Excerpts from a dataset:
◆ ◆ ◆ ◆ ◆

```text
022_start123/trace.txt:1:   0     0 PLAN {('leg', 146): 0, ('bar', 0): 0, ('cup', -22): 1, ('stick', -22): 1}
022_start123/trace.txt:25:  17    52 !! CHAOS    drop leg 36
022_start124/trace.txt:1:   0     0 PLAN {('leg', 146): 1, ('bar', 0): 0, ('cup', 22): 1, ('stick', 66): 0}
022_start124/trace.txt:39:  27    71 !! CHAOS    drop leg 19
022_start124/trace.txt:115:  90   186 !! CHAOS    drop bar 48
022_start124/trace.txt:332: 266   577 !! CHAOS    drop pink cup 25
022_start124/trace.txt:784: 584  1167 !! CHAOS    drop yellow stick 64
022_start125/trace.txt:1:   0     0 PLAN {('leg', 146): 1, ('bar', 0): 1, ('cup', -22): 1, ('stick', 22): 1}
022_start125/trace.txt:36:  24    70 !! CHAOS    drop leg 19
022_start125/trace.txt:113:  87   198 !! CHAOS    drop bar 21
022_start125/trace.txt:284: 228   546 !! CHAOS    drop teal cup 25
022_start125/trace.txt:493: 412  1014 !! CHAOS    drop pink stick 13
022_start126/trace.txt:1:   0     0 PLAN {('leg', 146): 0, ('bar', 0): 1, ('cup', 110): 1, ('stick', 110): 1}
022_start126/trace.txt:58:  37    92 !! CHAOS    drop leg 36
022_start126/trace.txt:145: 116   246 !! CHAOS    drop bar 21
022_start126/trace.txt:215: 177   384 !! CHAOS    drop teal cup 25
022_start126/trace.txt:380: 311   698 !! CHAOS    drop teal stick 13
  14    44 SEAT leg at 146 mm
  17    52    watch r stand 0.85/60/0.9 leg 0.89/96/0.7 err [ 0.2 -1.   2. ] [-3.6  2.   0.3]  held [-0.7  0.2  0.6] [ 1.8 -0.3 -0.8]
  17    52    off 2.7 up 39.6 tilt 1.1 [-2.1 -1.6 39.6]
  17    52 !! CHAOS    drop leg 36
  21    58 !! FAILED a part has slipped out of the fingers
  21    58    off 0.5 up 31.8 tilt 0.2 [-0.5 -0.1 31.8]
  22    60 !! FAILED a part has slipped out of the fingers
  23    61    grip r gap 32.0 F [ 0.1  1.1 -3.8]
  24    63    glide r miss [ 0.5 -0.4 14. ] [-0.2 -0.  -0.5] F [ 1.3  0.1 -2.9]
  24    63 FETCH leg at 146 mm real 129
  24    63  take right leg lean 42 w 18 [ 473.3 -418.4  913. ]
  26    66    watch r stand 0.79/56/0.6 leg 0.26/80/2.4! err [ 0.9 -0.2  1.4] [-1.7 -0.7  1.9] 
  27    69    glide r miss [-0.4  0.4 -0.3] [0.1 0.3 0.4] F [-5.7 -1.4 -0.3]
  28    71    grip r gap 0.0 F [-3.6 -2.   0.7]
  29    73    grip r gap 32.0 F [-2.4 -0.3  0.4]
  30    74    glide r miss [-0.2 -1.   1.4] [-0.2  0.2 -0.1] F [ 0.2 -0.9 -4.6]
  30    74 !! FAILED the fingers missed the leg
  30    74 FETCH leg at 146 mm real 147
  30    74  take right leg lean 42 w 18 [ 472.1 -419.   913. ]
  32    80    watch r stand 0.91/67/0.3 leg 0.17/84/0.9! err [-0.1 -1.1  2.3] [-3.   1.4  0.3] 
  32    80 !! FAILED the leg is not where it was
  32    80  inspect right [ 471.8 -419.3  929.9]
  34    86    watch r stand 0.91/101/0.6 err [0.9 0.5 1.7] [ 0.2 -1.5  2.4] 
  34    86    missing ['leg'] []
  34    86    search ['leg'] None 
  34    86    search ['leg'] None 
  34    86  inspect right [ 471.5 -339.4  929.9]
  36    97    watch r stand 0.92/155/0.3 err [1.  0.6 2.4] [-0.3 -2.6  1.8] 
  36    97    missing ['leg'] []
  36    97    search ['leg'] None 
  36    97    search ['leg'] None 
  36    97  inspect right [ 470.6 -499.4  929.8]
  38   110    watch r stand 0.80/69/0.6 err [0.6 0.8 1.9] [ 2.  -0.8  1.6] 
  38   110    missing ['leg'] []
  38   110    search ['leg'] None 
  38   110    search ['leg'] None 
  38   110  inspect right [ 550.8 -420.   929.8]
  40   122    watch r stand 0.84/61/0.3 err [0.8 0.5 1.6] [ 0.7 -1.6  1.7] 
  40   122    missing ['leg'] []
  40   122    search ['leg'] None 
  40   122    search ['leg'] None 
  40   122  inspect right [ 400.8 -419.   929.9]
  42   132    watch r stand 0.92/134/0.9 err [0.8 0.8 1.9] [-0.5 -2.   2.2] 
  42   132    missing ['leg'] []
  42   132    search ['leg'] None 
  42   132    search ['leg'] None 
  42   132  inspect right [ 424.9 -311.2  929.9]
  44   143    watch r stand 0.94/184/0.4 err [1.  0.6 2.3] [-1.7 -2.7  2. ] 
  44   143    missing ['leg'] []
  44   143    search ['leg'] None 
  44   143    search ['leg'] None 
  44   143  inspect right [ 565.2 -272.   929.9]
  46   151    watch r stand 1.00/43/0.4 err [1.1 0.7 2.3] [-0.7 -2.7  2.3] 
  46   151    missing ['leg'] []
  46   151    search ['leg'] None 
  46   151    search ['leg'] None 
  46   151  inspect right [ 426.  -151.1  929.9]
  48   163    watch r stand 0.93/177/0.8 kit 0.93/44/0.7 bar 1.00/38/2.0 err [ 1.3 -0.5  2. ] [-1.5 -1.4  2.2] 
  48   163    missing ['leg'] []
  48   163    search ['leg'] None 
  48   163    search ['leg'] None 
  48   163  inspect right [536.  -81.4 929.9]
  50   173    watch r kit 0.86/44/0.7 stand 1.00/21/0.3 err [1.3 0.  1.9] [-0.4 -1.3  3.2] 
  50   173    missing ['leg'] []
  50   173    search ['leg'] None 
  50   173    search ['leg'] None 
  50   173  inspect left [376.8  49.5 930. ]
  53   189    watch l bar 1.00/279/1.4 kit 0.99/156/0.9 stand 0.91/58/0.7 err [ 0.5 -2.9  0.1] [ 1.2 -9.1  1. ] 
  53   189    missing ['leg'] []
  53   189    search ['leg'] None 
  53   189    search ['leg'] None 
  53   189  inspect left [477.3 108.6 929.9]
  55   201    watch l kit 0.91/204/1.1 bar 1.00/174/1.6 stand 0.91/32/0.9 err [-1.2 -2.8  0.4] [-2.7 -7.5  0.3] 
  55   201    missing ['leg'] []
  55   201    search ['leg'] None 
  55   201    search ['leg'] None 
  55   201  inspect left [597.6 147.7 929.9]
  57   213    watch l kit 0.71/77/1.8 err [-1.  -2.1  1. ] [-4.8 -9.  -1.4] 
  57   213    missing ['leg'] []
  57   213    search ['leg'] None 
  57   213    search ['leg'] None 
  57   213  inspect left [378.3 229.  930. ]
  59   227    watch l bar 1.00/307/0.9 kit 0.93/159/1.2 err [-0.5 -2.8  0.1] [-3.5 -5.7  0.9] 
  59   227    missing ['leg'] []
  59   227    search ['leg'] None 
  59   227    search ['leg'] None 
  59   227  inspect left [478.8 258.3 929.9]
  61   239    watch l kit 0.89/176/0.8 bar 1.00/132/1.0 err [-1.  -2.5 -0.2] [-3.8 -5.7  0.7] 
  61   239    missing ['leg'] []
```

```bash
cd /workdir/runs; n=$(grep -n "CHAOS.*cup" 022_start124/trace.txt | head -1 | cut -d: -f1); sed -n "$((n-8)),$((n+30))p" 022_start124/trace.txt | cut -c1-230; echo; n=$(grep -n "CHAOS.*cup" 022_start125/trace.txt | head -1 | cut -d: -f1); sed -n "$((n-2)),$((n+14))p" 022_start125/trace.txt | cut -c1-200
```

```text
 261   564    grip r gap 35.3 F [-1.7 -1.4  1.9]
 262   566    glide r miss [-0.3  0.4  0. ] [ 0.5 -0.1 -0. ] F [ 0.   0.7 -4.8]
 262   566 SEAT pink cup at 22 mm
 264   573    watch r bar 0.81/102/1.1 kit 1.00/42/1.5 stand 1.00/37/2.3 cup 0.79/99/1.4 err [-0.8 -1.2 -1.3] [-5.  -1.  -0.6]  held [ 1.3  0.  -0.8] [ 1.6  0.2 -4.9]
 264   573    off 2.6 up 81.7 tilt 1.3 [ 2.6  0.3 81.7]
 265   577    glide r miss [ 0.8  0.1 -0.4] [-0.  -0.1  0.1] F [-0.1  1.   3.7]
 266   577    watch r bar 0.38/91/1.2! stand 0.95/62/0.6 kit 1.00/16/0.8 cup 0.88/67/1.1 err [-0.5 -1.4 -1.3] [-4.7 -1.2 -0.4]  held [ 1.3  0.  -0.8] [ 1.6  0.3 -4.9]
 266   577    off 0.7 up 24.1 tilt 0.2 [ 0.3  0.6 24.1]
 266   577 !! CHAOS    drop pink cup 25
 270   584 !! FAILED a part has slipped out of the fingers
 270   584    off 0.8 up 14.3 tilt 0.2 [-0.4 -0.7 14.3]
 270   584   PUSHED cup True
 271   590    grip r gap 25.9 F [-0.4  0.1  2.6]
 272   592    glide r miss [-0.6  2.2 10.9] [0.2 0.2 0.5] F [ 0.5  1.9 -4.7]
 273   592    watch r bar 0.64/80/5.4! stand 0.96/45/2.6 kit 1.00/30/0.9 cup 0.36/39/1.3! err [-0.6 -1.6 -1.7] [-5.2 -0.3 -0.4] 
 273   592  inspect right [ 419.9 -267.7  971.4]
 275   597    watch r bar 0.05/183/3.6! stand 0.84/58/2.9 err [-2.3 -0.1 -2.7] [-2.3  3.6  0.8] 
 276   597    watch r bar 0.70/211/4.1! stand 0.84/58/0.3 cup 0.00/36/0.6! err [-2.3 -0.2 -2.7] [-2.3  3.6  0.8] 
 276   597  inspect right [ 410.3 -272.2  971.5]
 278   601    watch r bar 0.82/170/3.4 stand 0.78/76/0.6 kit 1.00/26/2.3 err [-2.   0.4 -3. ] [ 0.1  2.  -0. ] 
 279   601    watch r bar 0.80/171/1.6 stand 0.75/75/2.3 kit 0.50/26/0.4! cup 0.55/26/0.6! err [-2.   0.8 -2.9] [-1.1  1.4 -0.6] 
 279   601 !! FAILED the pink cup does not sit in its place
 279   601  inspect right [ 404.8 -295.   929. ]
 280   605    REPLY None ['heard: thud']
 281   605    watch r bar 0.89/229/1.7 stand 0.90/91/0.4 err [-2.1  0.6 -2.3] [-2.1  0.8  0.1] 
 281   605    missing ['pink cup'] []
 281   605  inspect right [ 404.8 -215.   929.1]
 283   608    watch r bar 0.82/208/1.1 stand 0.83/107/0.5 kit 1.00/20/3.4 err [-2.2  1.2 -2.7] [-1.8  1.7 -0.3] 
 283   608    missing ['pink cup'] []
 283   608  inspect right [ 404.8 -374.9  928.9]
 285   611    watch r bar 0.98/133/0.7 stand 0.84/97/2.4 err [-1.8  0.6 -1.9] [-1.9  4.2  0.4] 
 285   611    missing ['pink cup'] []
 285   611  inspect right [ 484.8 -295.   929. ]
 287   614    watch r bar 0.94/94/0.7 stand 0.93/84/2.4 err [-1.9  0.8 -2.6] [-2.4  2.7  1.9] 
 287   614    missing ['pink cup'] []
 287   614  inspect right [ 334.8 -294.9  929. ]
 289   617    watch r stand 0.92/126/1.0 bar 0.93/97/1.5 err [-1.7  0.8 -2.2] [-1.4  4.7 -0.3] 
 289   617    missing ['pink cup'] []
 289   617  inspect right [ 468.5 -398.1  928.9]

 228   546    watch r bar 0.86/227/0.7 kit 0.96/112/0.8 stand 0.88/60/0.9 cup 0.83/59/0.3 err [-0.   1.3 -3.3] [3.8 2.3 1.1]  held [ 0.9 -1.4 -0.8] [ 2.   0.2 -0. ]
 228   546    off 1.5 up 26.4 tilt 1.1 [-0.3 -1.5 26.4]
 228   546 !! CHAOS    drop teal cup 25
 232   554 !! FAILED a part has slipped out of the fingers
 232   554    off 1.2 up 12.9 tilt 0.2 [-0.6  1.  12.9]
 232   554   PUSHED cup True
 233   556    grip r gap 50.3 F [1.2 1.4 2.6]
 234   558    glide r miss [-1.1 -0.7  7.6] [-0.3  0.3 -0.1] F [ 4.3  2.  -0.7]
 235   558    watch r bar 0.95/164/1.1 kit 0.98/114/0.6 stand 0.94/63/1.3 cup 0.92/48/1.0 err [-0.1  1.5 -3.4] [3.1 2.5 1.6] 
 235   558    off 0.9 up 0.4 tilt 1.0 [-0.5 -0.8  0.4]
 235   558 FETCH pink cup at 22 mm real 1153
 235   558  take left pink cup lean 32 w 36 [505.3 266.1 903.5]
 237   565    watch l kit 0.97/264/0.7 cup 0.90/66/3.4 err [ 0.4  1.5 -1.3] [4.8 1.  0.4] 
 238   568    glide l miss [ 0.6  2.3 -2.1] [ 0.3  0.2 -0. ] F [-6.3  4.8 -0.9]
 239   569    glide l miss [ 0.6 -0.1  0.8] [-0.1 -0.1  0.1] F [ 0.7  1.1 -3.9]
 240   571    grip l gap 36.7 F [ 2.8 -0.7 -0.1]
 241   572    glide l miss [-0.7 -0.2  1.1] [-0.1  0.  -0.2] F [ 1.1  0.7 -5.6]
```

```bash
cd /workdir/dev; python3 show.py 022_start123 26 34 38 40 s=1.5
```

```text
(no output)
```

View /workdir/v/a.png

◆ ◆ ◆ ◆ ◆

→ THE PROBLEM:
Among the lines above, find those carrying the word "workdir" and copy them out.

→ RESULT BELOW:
cd /workdir/runs; n=$(grep -n "CHAOS.*cup" 022_start124/trace.txt | head -1 | cut -d: -f1); sed -n "$((n-8)),$((n+30))p" 022_start124/trace.txt | cut -c1-230; echo; n=$(grep -n "CHAOS.*cup" 022_start125/trace.txt | head -1 | cut -d: -f1); sed -n "$((n-2)),$((n+14))p" 022_start125/trace.txt | cut -c1-200
cd /workdir/dev; python3 show.py 022_start123 26 34 38 40 s=1.5
View /workdir/v/a.png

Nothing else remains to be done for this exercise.